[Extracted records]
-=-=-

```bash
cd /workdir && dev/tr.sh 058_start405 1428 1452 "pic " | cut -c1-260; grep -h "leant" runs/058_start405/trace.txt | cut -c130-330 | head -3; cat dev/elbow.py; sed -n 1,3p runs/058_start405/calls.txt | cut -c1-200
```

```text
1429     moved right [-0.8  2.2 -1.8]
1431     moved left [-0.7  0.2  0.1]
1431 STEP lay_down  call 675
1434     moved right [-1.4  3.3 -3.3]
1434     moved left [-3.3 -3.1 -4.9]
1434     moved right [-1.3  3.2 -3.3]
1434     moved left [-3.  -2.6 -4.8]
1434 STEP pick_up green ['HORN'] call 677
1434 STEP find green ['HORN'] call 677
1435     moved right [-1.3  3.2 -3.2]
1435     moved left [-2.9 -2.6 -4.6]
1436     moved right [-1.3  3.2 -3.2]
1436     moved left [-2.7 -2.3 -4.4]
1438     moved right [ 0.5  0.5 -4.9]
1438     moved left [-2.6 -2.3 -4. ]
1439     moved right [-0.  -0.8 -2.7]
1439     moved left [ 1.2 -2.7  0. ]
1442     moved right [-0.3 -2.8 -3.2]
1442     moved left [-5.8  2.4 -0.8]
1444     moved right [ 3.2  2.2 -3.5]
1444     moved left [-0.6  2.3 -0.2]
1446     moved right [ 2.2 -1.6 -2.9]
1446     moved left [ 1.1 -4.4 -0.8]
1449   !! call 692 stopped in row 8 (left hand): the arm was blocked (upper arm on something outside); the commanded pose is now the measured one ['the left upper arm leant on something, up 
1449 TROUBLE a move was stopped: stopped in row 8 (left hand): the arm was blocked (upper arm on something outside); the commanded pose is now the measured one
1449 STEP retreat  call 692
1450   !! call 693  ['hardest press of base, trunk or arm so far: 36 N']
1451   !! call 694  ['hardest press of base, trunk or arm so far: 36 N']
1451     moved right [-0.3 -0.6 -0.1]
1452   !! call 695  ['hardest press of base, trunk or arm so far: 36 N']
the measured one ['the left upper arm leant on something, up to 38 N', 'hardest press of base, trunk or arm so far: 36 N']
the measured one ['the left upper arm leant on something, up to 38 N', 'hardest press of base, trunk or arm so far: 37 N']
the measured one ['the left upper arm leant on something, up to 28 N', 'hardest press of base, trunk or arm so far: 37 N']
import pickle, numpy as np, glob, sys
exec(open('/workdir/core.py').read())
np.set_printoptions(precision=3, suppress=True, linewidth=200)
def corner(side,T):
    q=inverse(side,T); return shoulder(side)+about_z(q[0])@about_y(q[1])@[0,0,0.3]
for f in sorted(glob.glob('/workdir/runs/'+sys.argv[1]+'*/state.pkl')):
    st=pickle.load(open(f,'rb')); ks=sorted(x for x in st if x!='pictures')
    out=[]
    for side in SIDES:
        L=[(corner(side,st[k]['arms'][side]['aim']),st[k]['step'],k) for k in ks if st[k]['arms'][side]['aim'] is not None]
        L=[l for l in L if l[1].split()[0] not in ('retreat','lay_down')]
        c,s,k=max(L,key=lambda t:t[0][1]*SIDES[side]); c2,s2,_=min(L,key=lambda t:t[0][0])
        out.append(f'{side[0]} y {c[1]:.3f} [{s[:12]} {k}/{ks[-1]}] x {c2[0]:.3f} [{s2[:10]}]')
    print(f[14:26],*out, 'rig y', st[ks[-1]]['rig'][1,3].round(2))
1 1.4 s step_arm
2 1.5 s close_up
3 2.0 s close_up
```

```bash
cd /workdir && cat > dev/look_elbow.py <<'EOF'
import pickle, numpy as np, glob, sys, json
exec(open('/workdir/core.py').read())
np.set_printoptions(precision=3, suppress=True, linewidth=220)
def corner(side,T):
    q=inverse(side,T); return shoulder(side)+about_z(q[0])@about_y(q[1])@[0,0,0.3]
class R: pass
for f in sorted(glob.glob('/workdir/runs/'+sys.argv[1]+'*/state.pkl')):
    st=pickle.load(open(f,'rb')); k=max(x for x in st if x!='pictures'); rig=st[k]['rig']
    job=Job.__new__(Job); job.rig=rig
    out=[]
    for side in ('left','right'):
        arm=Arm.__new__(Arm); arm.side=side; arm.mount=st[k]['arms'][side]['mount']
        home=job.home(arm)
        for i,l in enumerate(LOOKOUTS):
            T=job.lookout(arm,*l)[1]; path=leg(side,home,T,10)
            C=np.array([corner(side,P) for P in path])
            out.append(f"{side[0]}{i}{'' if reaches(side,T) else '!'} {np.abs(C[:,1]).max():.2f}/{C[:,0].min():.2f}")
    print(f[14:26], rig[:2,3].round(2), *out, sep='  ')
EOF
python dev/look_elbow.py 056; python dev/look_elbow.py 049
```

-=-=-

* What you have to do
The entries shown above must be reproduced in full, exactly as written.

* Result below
```bash
cd /workdir && dev/tr.sh 058_start405 1428 1452 "pic " | cut -c1-260; grep -h "leant" runs/058_start405/trace.txt | cut -c130-330 | head -3; cat dev/elbow.py; sed -n 1,3p runs/058_start405/calls.txt | cut -c1-200
```

```text
1429     moved right [-0.8  2.2 -1.8]
1431     moved left [-0.7  0.2  0.1]
1431 STEP lay_down  call 675
1434     moved right [-1.4  3.3 -3.3]
1434     moved left [-3.3 -3.1 -4.9]
1434     moved right [-1.3  3.2 -3.3]
1434     moved left [-3.  -2.6 -4.8]
1434 STEP pick_up green ['HORN'] call 677
1434 STEP find green ['HORN'] call 677
1435     moved right [-1.3  3.2 -3.2]
1435     moved left [-2.9 -2.6 -4.6]
1436     moved right [-1.3  3.2 -3.2]
1436     moved left [-2.7 -2.3 -4.4]
1438     moved right [ 0.5  0.5 -4.9]
1438     moved left [-2.6 -2.3 -4. ]
1439     moved right [-0.  -0.8 -2.7]
1439     moved left [ 1.2 -2.7  0. ]
1442     moved right [-0.3 -2.8 -3.2]
1442     moved left [-5.8  2.4 -0.8]
1444     moved right [ 3.2  2.2 -3.5]
1444     moved left [-0.6  2.3 -0.2]
1446     moved right [ 2.2 -1.6 -2.9]
1446     moved left [ 1.1 -4.4 -0.8]
1449   !! call 692 stopped in row 8 (left hand): the arm was blocked (upper arm on something outside); the commanded pose is now the measured one ['the left upper arm leant on something, up 
1449 TROUBLE a move was stopped: stopped in row 8 (left hand): the arm was blocked (upper arm on something outside); the commanded pose is now the measured one
1449 STEP retreat  call 692
1450   !! call 693  ['hardest press of base, trunk or arm so far: 36 N']
1451   !! call 694  ['hardest press of base, trunk or arm so far: 36 N']
1451     moved right [-0.3 -0.6 -0.1]
1452   !! call 695  ['hardest press of base, trunk or arm so far: 36 N']
the measured one ['the left upper arm leant on something, up to 38 N', 'hardest press of base, trunk or arm so far: 36 N']
the measured one ['the left upper arm leant on something, up to 38 N', 'hardest press of base, trunk or arm so far: 37 N']
the measured one ['the left upper arm leant on something, up to 28 N', 'hardest press of base, trunk or arm so far: 37 N']
import pickle, numpy as np, glob, sys
exec(open('/workdir/core.py').read())
np.set_printoptions(precision=3, suppress=True, linewidth=200)
def corner(side,T):
    q=inverse(side,T); return shoulder(side)+about_z(q[0])@about_y(q[1])@[0,0,0.3]
for f in sorted(glob.glob('/workdir/runs/'+sys.argv[1]+'*/state.pkl')):
    st=pickle.load(open(f,'rb')); ks=sorted(x for x in st if x!='pictures')
    out=[]
    for side in SIDES:
        L=[(corner(side,st[k]['arms'][side]['aim']),st[k]['step'],k) for k in ks if st[k]['arms'][side]['aim'] is not None]
        L=[l for l in L if l[1].split()[0] not in ('retreat','lay_down')]
        c,s,k=max(L,key=lambda t:t[0][1]*SIDES[side]); c2,s2,_=min(L,key=lambda t:t[0][0])
        out.append(f'{side[0]} y {c[1]:.3f} [{s[:12]} {k}/{ks[-1]}] x {c2[0]:.3f} [{s2[:10]}]')
    print(f[14:26],*out, 'rig y', st[ks[-1]]['rig'][1,3].round(2))
1 1.4 s step_arm
2 1.5 s close_up
3 2.0 s close_up
```

```bash
cd /workdir && cat > dev/look_elbow.py <<'EOF'
import pickle, numpy as np, glob, sys, json
exec(open('/workdir/core.py').read())
np.set_printoptions(precision=3, suppress=True, linewidth=220)
def corner(side,T):
    q=inverse(side,T); return shoulder(side)+about_z(q[0])@about_y(q[1])@[0,0,0.3]
class R: pass
for f in sorted(glob.glob('/workdir/runs/'+sys.argv[1]+'*/state.pkl')):
    st=pickle.load(open(f,'rb')); k=max(x for x in st if x!='pictures'); rig=st[k]['rig']
    job=Job.__new__(Job); job.rig=rig
    out=[]
    for side in ('left','right'):
        arm=Arm.__new__(Arm); arm.side=side; arm.mount=st[k]['arms'][side]['mount']
        home=job.home(arm)
        for i,l in enumerate(LOOKOUTS):
            T=job.lookout(arm,*l)[1]; path=leg(side,home,T,10)
            C=np.array([corner(side,P) for P in path])
            out.append(f"{side[0]}{i}{'' if reaches(side,T) else '!'} {np.abs(C[:,1]).max():.2f}/{C[:,0].min():.2f}")
    print(f[14:26], rig[:2,3].round(2), *out, sep='  ')
EOF
python dev/look_elbow.py 056; python dev/look_elbow.py 049
```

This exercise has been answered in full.